Denmark AstraZeneca Covid vaccine As Ghana Expects It Next “Free” Batch -Vaccine reportedly causing dangerous blood clots

FILE PHOTO: Vials with a sticker reading, "COVID-19 / Coronavirus vaccine / Injection only" and a medical syringe are seen in front of a displayed AstraZeneca logo in this illustration taken October 31, 2020. REUTERS/Dado Ruvic/Illustration/File Photo

Several European countries have paused the deployment of the coronavirus vaccine developed by AstraZeneca and the University of Oxford. They are complaining about the vaccine causing dangerous blot clots in recipients.

Iceland, Austria and Norway have suspended the use of the vaccine, while in Germany and France, the citizens are simply refusing to take the vaccine because of its alleged dangerous side effect.

South Africa has also suspended the use of the vaccine when it discovered that its efficacy was extremely poor against the COVID-19 virus variant in the country.

Meanwhile, Ghana has already taken delivery of over 600,000 of the vaccine, donated to it “free-of-charge” by the vaccine developers. 

Ghana is expected to take delivery of millions of doses of the vaccine in the next weeks. The Ghanaian government is allaying the fears of its citizens, but the reports coming from other countries may not help much in keeping the fears at bay.

Denmark announced today (Thursday, March 11, 2021) that it will temporarily suspend the use of the vaccine after someone reportedly died after receiving the second dose of the vaccine.

The Danish Health Authority said it would temporarily stop using the shot in its vaccination program as a precaution “after reports of severe cases of blood clots in people who have been vaccinated with the COVID-19 vaccine from AstraZeneca.”

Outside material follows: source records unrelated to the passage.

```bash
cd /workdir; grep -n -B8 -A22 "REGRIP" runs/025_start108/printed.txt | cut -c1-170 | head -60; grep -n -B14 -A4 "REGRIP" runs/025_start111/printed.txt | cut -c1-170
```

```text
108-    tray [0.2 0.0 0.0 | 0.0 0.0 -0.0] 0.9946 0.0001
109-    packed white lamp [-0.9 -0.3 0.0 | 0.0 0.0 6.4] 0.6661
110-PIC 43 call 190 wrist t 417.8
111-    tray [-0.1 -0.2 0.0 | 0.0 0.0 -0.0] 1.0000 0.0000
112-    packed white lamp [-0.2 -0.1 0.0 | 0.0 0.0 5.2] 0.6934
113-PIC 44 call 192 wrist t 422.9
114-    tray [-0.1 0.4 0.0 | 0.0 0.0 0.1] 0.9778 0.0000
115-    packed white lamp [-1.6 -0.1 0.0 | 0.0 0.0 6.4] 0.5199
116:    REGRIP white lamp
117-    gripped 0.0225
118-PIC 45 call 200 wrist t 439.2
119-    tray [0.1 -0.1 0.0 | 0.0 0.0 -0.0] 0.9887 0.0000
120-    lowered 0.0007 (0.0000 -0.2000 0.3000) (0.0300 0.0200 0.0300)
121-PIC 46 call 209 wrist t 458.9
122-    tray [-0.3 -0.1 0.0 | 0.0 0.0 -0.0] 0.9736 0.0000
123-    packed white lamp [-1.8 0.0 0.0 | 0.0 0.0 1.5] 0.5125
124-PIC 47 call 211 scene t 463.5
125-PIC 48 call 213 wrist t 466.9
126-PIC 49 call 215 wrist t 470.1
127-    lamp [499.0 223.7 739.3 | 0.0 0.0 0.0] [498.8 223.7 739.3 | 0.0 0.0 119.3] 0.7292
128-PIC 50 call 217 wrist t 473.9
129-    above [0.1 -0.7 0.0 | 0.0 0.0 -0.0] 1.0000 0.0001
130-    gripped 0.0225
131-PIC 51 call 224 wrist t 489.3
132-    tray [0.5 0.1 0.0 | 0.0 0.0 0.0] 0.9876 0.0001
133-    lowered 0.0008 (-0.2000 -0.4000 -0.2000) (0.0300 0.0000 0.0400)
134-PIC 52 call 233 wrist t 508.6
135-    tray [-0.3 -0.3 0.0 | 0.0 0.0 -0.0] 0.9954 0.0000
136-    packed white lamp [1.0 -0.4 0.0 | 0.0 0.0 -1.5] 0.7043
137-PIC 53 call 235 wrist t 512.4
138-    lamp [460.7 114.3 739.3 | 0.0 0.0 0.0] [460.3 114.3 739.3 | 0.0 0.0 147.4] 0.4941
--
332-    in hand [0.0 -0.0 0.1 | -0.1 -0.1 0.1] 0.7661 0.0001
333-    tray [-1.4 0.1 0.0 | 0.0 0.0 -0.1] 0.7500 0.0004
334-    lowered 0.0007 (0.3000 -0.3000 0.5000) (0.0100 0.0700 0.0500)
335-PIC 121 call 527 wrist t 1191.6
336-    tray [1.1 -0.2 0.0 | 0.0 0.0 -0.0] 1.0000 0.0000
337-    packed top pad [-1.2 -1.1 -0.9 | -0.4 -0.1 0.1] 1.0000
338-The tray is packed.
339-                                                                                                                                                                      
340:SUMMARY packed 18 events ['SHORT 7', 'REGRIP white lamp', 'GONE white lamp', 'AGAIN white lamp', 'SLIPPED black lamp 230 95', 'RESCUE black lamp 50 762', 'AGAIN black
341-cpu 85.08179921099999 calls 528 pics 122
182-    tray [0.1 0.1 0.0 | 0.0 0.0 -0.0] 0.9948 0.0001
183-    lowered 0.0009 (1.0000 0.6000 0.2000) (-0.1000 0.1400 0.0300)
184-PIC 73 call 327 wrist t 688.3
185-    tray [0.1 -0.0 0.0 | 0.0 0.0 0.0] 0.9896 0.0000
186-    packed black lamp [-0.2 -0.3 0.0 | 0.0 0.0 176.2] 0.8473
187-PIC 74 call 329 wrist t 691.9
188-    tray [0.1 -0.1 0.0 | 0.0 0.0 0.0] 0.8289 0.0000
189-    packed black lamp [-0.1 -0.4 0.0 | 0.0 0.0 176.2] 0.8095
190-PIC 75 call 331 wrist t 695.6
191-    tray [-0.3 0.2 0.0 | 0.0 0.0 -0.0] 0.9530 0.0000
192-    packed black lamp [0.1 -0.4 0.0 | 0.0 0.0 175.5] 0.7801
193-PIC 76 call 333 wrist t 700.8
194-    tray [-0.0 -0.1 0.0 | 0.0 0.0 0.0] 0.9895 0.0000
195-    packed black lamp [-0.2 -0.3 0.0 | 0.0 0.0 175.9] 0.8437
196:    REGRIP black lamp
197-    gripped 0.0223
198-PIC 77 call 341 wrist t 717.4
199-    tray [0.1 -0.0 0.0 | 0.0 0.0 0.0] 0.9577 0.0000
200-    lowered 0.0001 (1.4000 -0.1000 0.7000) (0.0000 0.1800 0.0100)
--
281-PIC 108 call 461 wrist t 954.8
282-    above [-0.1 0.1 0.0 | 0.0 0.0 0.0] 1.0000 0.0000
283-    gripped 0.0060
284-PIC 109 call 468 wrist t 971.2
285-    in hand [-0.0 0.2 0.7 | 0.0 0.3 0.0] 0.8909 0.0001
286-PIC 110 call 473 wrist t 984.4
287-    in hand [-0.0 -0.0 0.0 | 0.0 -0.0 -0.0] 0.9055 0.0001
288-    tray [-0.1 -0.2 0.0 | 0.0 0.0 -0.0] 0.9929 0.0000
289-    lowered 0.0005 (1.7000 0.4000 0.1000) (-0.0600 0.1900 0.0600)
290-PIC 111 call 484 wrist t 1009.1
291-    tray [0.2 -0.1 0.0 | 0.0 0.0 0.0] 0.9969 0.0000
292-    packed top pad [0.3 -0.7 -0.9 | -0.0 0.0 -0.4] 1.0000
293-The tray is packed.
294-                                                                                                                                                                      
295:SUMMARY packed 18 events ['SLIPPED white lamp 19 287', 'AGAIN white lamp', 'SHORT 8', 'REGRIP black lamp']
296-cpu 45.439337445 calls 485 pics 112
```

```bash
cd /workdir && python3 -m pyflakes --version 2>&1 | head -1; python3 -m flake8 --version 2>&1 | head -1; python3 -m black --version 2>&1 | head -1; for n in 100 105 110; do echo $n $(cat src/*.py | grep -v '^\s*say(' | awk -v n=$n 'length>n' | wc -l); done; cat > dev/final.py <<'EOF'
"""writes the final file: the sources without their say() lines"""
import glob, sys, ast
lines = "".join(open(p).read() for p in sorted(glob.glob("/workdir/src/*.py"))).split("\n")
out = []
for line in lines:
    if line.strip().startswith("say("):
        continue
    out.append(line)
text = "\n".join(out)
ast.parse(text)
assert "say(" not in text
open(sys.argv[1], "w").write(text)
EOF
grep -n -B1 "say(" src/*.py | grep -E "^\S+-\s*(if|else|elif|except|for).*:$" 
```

“Against this background, the European Medicines Agency has launched an investigation into the AstraZeneca vaccine. One report relates to a death in Denmark. At present, it cannot be concluded whether there is a link between the vaccine and the blood clots,” the health authority said in a statement.

It did not specify how many reports of blood clots there had been, or where they had originated.

The announcement comes after a similar move in Austria at the start of the week, where authorities are investigating the death of one person and the illness of another after they received doses of the vaccine.

Shares of AstraZeneca on the London market slipped 2.4% on Thursday morning following the announcement.  

A spokesperson for AstraZeneca said the company was aware of the statement made by the Danish Health Authority that it’s currently investigating potential adverse effects related to the vaccine.

“Patient safety is the highest priority for AstraZeneca. Regulators have clear and stringent efficacy and safety standards for the approval of any new medicine, and that includes COVID-19 Vaccine AstraZeneca. The safety of the vaccine has been extensively studied in Phase III clinical trials and Peer-reviewed data confirms the vaccine is generally well-tolerated,” AstraZeneca said in a statement.

Late-stage clinical trials found the AstraZeneca-Oxford shot to have an average efficacy of 70% in protecting against the virus, but in South Africa, the reports were that the vaccine was less than 20% effective against the virus.